Laurent omits to mention the laughably naive EU Commission road maps and 'agendas' - the Lisbon I and Lisbon II frameworks for economic growth, the Barroso's Social Economy lunacy, and lastly the idea that geopolitical enlargement will resolve economic growth and political legitimacy deficits. For their claim that European Unification is predicated on a deeply historical rooting of European people, this Commission is failing a primary school lesson in history: the same strategies for legitimization have marked the Ottoman and Austro-Hungarian Empires, as well as a bag full of unsavory regimes in the early 20th century Europe.
But, getting back to the economy: few probably remember today the 1970s. Back then, it took European countries more than double the length of time it took the US to come out of the crises, despite the fact that Europe had at the time much lower dependency on imported oil than the US. Why? That European disease of not willing to take the necessary economic policy adjustments. The same sclerosis is present within the Eurozone today. "After the 2001 recession, [thanks to the Fed active intervention] it took a year for the US to go from negative to vigorous growth. In the Eurozone, it took five years to fully recover. As for fiscal policy, ...a true European stimulus is still nowhere in sight, even as the economic outcome worsens by the day."
Taking real policy decisions and implementing new policies is something that is clearly not en vogue in Brussels. "Facts speak for themselves in this regard: the financial and banking crisis started to receive an adequate response after an improvised meeting of head of states and governments of the Eurozone last October, a standing body that does not even exist in
European treaties. As [Jean-Paul] Fitoussi observed: “the structure of power is such in Europe that those institutions who have the instruments to react have not the legitimacy to do so while those which have the legitimacy no longer have the instruments. Hence the passivity of European policy reaction.”
This is a sweeping (and absolutely apt) description of the entire political illegitimacy of the current EU power structures. But it is also an apt description of the Irish governance disease.

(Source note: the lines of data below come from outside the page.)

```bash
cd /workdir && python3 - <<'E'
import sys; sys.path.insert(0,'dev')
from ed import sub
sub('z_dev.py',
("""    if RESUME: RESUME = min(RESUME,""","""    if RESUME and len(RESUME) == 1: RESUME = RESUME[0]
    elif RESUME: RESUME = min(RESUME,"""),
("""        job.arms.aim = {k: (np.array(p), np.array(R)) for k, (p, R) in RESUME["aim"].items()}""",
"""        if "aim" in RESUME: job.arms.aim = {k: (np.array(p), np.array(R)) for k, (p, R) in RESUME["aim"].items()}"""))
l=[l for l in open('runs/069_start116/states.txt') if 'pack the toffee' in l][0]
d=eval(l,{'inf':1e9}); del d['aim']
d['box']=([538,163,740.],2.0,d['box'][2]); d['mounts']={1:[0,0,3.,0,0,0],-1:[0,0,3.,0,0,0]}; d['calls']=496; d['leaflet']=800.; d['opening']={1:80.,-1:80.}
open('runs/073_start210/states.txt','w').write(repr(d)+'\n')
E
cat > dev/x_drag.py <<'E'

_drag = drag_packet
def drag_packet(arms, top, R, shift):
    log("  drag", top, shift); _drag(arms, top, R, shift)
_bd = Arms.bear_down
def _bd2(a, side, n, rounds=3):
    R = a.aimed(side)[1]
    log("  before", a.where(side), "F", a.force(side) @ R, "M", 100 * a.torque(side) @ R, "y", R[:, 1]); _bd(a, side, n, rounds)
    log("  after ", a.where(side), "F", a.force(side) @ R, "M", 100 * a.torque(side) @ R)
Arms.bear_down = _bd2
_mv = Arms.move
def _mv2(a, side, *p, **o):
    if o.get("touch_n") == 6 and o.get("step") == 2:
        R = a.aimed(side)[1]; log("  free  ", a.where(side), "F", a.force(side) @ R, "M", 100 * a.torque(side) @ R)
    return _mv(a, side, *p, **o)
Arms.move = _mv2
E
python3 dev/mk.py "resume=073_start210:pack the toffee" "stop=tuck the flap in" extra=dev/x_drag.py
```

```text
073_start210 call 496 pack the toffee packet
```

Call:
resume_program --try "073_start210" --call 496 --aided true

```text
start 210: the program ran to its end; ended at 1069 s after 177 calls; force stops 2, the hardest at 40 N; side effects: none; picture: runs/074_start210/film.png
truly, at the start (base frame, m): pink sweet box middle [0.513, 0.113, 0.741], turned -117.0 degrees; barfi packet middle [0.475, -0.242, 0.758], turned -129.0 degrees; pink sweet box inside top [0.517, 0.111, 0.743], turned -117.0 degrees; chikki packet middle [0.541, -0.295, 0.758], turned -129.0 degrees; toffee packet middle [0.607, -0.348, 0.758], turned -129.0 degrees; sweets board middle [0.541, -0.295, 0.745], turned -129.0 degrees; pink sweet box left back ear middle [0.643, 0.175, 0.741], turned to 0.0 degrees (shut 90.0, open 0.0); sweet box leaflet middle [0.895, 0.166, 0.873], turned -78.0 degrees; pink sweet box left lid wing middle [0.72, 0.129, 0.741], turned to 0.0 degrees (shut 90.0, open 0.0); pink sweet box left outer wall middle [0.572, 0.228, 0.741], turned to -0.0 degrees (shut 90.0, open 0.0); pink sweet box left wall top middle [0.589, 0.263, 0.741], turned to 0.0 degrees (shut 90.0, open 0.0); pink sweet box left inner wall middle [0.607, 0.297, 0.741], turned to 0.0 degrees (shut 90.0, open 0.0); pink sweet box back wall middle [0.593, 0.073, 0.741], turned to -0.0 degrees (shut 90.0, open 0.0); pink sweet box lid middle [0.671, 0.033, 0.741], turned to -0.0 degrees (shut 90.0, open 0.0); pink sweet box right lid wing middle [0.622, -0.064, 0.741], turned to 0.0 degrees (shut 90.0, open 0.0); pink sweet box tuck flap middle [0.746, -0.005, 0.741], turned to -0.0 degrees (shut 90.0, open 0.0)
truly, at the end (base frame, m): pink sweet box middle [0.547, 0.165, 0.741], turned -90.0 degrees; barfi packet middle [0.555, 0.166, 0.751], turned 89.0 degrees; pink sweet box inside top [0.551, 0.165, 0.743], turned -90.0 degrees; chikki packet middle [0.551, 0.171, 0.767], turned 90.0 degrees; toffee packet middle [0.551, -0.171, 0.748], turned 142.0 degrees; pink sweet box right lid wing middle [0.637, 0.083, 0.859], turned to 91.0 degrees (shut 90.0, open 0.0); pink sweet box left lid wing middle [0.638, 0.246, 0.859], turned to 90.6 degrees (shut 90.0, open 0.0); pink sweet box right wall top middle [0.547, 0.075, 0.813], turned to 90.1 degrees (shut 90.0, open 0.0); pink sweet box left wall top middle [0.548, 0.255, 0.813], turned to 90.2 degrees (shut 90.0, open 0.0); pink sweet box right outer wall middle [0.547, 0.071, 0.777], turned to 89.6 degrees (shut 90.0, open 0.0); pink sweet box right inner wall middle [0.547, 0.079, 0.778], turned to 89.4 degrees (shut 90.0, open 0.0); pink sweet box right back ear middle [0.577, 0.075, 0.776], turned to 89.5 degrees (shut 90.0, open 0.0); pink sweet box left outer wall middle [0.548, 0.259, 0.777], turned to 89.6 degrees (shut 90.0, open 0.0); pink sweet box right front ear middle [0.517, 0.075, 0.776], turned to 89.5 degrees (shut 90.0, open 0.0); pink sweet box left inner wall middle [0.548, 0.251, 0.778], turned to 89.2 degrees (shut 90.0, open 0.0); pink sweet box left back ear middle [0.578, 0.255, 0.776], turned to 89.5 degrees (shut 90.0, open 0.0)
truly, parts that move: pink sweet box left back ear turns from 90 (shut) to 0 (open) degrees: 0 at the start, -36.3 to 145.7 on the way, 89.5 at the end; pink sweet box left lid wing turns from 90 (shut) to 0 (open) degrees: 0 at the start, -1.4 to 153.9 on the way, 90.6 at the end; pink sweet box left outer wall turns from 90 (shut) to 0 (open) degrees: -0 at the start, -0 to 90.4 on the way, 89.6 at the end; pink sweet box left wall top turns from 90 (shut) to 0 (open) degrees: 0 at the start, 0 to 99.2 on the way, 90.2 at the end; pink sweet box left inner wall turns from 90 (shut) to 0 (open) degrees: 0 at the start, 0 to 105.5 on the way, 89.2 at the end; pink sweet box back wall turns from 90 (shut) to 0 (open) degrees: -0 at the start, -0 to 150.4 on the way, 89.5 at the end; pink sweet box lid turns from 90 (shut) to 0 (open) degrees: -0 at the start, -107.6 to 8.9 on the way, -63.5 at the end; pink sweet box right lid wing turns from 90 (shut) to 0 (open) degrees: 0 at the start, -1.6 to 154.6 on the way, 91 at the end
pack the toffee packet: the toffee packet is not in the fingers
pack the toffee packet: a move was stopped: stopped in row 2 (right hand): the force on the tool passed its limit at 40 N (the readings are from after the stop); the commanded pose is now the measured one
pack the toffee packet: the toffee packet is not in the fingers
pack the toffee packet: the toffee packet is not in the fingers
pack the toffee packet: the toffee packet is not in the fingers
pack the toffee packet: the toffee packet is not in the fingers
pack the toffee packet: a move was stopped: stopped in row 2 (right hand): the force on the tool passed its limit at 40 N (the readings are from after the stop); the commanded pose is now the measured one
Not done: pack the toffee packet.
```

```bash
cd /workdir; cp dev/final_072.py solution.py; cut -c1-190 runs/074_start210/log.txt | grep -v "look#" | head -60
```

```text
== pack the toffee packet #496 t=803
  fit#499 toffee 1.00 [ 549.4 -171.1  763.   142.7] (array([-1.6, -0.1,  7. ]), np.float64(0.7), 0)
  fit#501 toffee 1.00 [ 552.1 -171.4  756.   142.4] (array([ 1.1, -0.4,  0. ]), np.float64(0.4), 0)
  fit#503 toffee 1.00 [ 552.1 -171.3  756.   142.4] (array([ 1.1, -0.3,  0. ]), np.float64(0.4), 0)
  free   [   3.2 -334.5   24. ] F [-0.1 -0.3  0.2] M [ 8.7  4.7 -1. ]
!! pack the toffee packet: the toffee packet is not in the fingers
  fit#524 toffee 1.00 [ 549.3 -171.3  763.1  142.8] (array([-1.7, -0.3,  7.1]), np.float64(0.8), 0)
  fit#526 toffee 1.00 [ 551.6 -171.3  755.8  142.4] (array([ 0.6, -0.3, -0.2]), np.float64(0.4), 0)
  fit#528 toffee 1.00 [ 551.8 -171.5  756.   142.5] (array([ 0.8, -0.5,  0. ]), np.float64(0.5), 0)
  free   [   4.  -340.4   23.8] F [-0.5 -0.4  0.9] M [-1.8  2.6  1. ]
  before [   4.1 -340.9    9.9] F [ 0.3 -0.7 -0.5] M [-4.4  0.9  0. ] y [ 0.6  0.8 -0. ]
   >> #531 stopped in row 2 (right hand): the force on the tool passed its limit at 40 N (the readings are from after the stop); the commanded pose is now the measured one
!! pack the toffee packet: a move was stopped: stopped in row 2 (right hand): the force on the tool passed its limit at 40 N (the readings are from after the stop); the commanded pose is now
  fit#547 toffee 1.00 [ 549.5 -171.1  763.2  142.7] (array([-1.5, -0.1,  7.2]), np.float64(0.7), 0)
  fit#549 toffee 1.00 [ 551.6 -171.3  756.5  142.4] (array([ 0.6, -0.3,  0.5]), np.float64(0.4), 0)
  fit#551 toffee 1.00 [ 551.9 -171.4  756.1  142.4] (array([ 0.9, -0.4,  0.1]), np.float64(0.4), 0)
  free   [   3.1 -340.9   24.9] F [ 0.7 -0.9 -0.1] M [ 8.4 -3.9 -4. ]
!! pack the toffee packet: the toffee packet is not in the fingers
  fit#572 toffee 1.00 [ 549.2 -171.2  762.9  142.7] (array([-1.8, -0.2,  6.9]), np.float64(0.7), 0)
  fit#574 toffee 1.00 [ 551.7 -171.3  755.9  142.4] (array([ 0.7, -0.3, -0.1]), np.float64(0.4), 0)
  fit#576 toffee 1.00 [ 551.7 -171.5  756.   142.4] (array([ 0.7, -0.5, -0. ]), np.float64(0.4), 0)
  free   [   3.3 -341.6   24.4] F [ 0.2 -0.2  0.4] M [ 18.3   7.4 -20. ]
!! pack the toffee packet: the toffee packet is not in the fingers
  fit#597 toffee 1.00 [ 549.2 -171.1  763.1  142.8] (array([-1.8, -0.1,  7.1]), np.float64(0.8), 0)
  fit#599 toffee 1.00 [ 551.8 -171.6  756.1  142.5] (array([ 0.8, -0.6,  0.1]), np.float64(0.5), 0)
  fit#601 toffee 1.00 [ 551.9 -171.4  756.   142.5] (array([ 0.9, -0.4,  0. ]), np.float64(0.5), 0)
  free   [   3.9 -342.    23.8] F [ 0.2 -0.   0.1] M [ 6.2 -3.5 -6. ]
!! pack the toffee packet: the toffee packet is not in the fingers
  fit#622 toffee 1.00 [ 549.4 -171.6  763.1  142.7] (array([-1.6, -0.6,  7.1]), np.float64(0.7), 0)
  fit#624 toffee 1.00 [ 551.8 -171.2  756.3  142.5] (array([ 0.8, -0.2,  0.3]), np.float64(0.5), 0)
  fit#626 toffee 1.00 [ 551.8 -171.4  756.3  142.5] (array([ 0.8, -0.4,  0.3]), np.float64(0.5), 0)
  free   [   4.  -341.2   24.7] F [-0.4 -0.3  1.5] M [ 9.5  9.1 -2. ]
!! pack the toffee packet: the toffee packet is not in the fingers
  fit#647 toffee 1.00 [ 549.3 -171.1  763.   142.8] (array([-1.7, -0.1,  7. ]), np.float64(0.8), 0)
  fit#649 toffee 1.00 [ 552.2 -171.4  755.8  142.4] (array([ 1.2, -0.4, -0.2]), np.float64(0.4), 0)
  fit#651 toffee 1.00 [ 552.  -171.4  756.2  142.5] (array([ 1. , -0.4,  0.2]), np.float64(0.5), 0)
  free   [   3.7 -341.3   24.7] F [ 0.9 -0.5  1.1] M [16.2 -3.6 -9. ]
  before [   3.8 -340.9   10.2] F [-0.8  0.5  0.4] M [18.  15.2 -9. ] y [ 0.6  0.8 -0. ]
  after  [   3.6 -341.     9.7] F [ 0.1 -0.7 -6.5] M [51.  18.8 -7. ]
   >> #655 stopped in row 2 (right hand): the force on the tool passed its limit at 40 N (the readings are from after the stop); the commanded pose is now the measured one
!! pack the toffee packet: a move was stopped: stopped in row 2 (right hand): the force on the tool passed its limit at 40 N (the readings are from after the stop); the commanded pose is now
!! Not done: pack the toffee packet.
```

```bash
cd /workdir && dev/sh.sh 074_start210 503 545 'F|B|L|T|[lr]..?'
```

Just as an unelected and unaccountable EU Commission (and its Directorates) has no capacity to legitimize its rule, except via an elitist consensus bought by providing a guarantee of access to the feeding troughs of Brussels, so the elected European Parliament has no capacity to exercise its democratic mandate. Just as an unelected and unaccountable Social Partnership in Ireland has no capacity to rule except by bribing its way through all and any changes in economic environment, the elected Dail has been reduced to a nearly irrelevant student debating society. In both cases, corporatism has won and society has lost.
In 1934, Eoin O'Duffy - an Irish corporatist - stated: "We must lead the people always; nationally, socially and economically. We must clear up the economic mess and right the glaring social injustices of to-day by the corporative organization of Irish life; but before everything we must give a national lead to our people... The first essential is national unity. We can only have that when the Corporative system is accepted."
Am I the only one who sees clear parallels between this historical statement and our Government's (and EU's) active suppression of any dissent and the pursuit of a social-consensus model of policy formulation?